In 1910 Ringling Brothers'
Circus was in its winter quarters in Baraboo, Wisconsin.
Miss Norman, then eighteen, was already a star on horseback.
But for the act she dreamed of, she needed a very special
horse.
On a farm nearby, she was
told, was a vicious man-killing mare that could be bought
for a song. Its owners, however wanted to see the
idiot who would try to tame her.
For three years Miss Norman
had been saving up for her dream animal. Her
imagination stirred, she rode to the place. From a
distance she looked into the stall where months of dirt and
neglect had accumulated. Her heart went out to the
dumb animal in whose sad eyes the apprehensive girl saw
pleading. She bought the mare without knowing why and
later, by coaxing and promise, led her purchase to the light
where it stood blinking against the sudden offending glare.
Three men armed with iron
spikes and pitchforks delivered the horse to Baraboo next
morning.
It was an unbelieving boss,
Al Ringling,, who saw the animal days later. Spruce
and beautiful after baths and lotions, she impressed the
famous rider so much that he suggested Miss Norman call her
Silver Queen after his own Silver King, which had appeared
at Buckingham Palace and all over Europe with Al, the Grand
Old Man of the circus. Al brought Tom Mix along too to
see the mare.
"Silver Queen," says Mrs.
Campbell, "might have been just waiting for deliverance.
Gradually she lost her suspicious character. She was
intelligent and caught on quickly."
LEARNED QUICKLY
Nevertheless it was not easy.
the mare was already five years old, with very set ideas.
Weeks and weeks of untiring effort went into perfecting her
waltzing marching, cake-walking and pedestal
balancing. Eventually she was ready for the most
difficult of all performances, the Ménage Act.
Silver Queen loved I all.
As though she had been born exclusively for it, her adroit
obedience was a source of breath-taking wonder to the tens
of thousands who gasped at her antics.
Modest regarding her later
achievements, Mrs. Campbell claims no praise. "Every
animal," she explains, "has a definite personality, like
humans. They have to be understood. Silver Queen
may have been thankful I took her out of the dreary place .
. . I don't know. I can only say she seemed to know I
was trying to be kind and would stand puzzling out what I
said."
Mrs. Campbell herself was at
one time billed as America's foremost horsewoman and as such
travelled countless miles across the U.S., Mexico and
Canada. She and Silver Queen were celebrities.

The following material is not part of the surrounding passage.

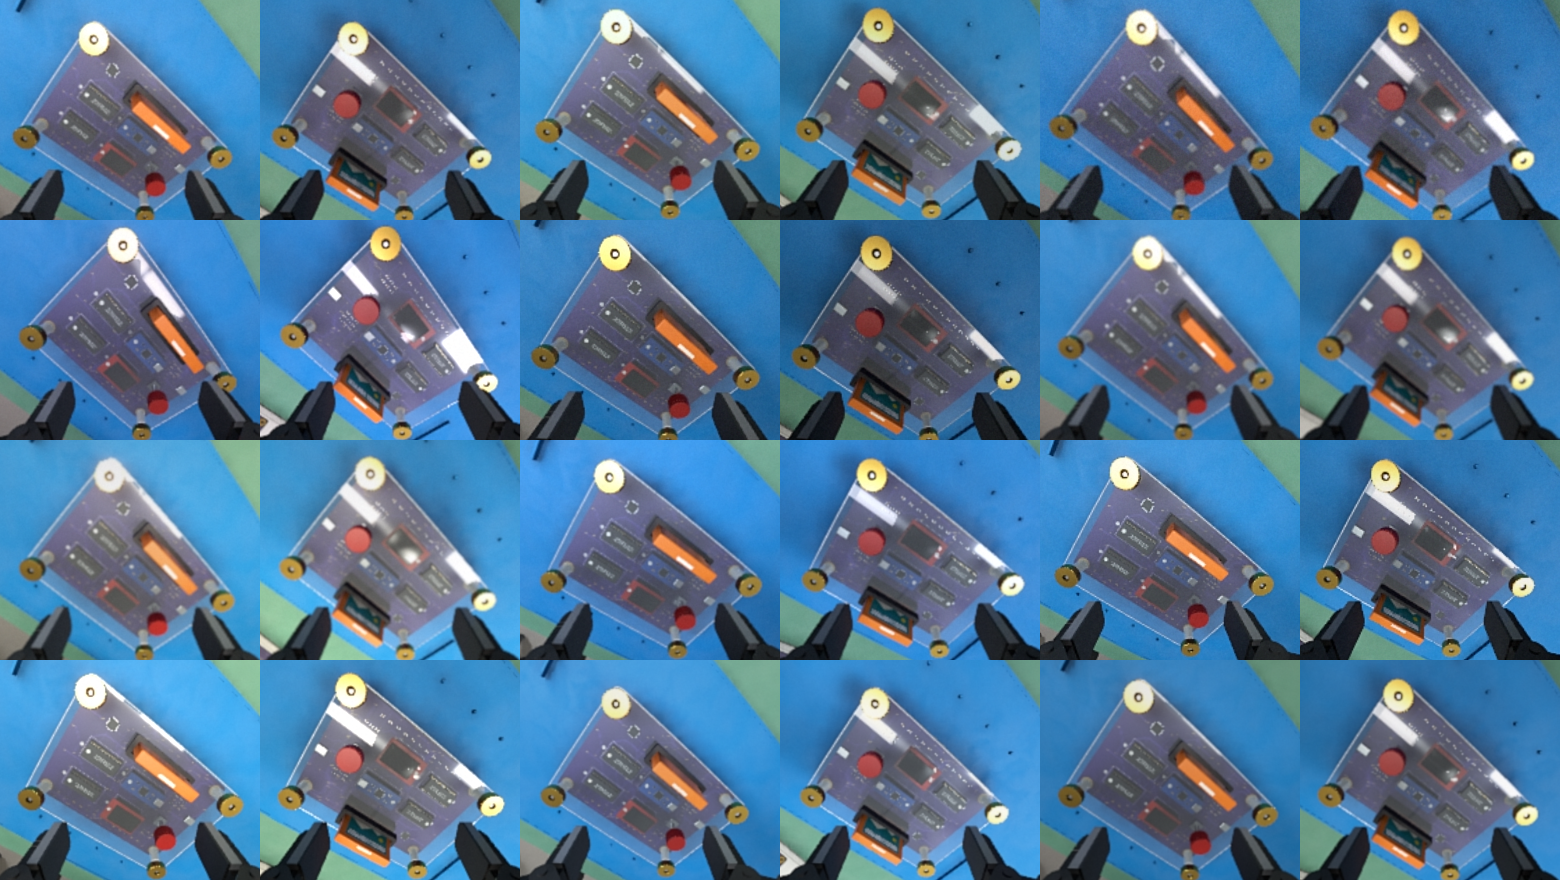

Their repertoire consisted of fourteen acts, the popularity
of which was evinced by their being in constant demand by
parks, fairs and exhibitions throughout the U.S.
PRIVATE GROOM
Silber Queen now had her own
private groom. From a nonentity in seclusion she could
have been sold for fabulous sums.
Selling, however, did not
interest the owner. Jewel Norman did not grow up among
horses on her grandfather's farm near Shadeland,
Pennsylvania for nothing. It was there, in the midst
of the very cream of pure breds, she first learned to ride.
Just when that was, Mrs. Campbell is unable to say.
She cannot remember the first time she sat in a saddle.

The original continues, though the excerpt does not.